ST. PAUL, Minn. (WCCO) - May is mental health awareness month and it's also Asian American Pacific Islander Heritage month. The pandemic has shined a spotlight on both in recent years because of the rise in anti-Asian hate.
Historically, mental health has never been something that has been openly talked about in the Asian cultures, but the hate and backlash Asians have received because of the coronavirus and the stresses of the pandemic itself have served as almost a breaking point for Asians to get help and it's not just adults, it's kids too.

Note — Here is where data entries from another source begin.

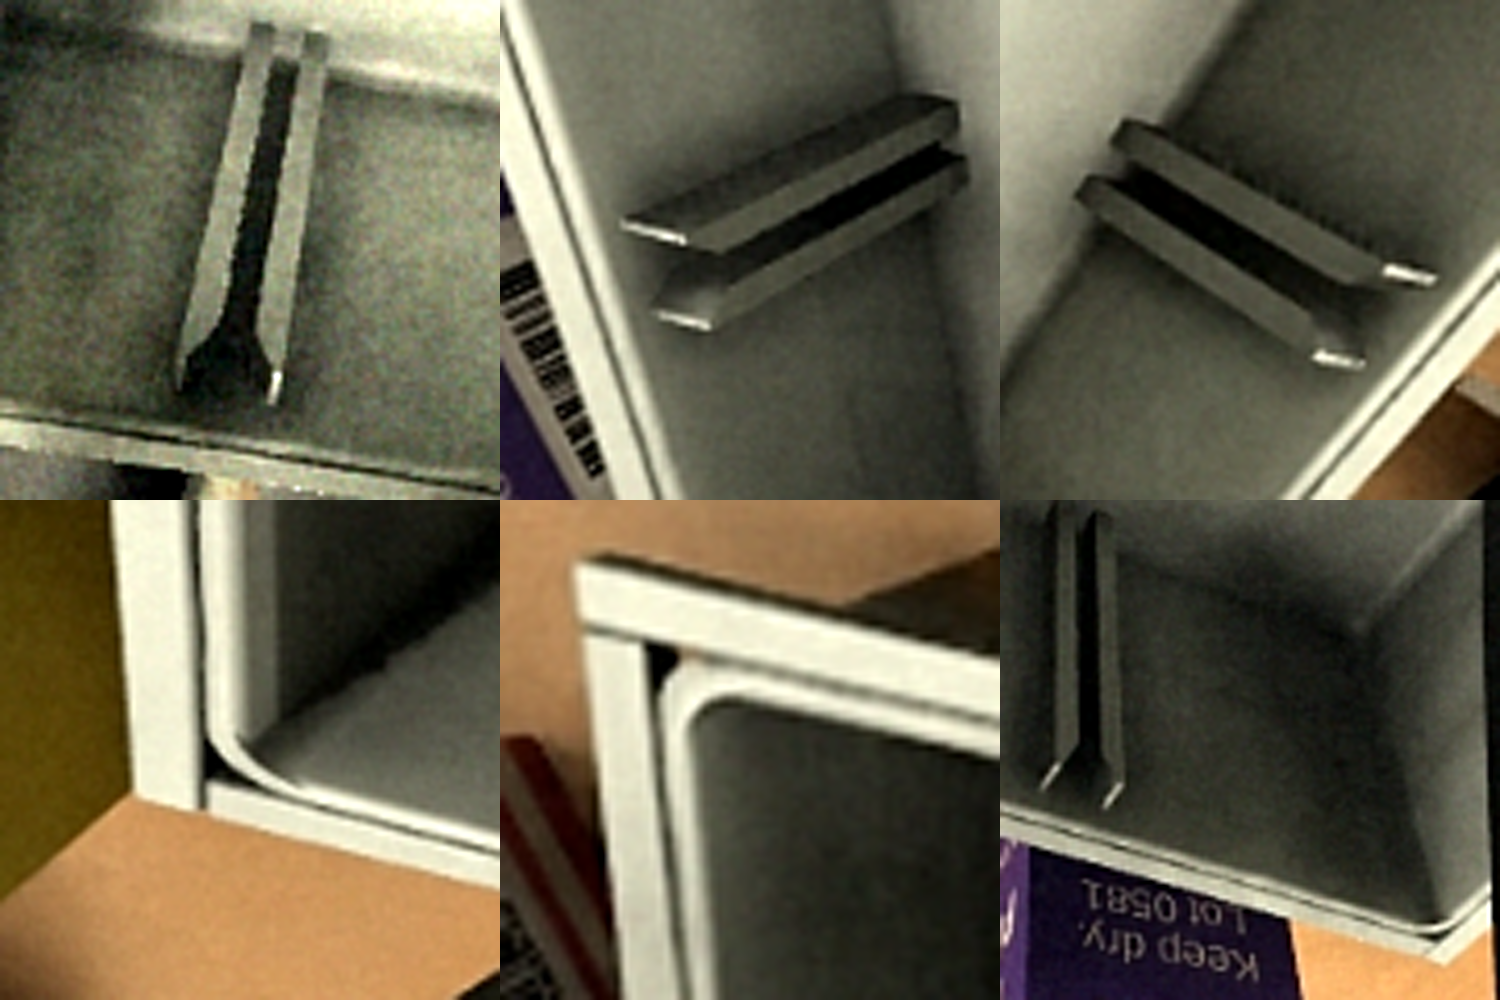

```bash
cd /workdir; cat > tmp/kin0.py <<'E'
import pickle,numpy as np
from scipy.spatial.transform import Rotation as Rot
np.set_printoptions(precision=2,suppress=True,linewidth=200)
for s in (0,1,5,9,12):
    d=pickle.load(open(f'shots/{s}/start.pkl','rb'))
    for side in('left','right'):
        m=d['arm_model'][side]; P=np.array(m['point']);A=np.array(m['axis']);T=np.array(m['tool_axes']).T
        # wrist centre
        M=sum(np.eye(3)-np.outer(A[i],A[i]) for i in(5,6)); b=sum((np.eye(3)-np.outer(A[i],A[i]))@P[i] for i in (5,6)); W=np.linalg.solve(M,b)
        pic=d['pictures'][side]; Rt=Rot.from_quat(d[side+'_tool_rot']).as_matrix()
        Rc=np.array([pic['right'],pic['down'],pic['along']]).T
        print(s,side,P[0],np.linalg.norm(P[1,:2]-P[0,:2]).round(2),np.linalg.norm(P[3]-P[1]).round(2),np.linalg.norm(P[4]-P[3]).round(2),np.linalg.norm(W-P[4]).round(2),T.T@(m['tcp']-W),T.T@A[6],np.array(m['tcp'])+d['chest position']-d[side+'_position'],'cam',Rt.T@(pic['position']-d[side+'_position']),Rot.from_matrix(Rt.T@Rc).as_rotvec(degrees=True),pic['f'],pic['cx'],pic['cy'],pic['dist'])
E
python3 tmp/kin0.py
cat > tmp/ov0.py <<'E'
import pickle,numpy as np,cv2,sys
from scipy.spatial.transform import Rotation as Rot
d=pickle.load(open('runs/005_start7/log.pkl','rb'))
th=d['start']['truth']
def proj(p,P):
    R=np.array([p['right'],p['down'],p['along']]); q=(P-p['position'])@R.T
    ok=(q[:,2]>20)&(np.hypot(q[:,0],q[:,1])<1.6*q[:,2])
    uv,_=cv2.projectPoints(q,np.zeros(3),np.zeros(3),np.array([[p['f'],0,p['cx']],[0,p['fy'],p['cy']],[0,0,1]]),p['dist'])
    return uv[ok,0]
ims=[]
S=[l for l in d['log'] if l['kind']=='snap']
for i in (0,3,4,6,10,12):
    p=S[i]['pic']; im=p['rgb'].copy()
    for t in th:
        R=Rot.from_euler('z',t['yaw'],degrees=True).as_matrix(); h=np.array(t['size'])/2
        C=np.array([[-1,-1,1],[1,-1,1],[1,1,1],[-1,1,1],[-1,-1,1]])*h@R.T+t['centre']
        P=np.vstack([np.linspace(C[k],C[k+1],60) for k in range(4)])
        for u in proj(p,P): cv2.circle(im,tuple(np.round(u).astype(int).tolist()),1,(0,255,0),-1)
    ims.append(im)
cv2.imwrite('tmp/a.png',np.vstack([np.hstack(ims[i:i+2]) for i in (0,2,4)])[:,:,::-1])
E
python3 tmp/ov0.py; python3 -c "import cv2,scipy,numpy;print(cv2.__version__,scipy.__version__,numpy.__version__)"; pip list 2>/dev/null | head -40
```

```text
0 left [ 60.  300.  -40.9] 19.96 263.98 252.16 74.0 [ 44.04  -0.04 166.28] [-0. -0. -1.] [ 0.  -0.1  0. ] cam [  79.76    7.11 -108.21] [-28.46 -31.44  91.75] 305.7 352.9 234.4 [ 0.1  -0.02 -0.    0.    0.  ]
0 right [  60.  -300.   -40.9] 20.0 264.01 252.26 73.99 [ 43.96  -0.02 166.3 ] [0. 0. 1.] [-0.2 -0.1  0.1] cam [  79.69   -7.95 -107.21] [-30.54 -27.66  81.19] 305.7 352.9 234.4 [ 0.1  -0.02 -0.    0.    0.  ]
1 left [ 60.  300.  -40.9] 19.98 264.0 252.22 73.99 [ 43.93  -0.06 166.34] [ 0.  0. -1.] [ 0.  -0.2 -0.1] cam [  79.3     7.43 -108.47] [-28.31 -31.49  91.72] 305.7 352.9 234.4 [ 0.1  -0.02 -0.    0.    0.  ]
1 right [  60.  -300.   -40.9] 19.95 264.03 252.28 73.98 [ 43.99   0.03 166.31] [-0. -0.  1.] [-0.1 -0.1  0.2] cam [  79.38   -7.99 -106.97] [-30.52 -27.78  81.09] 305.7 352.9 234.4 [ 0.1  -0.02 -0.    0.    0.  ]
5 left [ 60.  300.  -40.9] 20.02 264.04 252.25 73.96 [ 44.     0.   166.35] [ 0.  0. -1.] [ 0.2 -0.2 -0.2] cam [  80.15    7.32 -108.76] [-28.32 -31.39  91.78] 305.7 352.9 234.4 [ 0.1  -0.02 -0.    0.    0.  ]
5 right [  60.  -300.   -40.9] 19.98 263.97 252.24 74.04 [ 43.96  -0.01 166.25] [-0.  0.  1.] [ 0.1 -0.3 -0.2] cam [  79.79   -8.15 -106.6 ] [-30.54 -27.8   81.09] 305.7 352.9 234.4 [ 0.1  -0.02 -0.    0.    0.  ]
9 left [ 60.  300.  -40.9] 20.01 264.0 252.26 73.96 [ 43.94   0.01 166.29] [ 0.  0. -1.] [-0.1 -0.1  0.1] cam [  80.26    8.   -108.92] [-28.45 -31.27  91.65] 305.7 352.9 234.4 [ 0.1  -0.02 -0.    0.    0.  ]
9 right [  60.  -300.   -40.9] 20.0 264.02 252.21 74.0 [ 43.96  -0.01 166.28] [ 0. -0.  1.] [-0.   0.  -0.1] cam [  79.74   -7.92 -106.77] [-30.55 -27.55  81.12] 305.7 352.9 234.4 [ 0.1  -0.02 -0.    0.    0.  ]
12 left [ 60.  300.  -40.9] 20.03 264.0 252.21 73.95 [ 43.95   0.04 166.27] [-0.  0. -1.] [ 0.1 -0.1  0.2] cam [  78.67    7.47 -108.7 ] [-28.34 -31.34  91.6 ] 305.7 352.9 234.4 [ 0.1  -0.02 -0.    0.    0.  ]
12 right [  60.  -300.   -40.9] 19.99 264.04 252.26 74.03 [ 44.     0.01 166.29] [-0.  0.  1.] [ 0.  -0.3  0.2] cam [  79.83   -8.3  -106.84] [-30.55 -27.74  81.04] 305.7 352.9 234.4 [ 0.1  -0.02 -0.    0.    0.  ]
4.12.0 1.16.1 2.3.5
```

Hlub Zoo is one of the many mental health programs offered through the Wilder Foundation non-profit and it's geared towards the health and well-being of Hmong people.
Mary Her, a Senior Clinical Supervisor at the Wilder Foundation helped start the program 12 years ago providing resources to 35 students at Jackson Elementary. Now it's expanded to seven schools serving upwards of 400 students from elementary to high school.
Leaders said in the last several years specifically, they've seen a rise in the number of teen Hmong boys who've died by suicide.
They said that tragedy has led to more Asian families being open to mental health services.
"When I started this about 12 years ago, it was even hard to talk about mental health because even though we knew it existed it was hard to say that, that person had anxiety or depression," Her explained. "It's just something you didn't talk about and now when I call a parent and I ask about symptoms and we talk about depression, instead of saying no right away they are actually open to learning more about the symptoms and the resources and the help that is out there for their children."
It was added to Harding High School nearly three years ago in the middle of the pandemic and the school's principal Be Vang said it's proven to be even more valuable now more than ever.
Vang was one of the key people in creating Hlub Zoo.
She said more than half of the student population at Harding is of Asian descent and she's seen the pandemic's impact play out in their school.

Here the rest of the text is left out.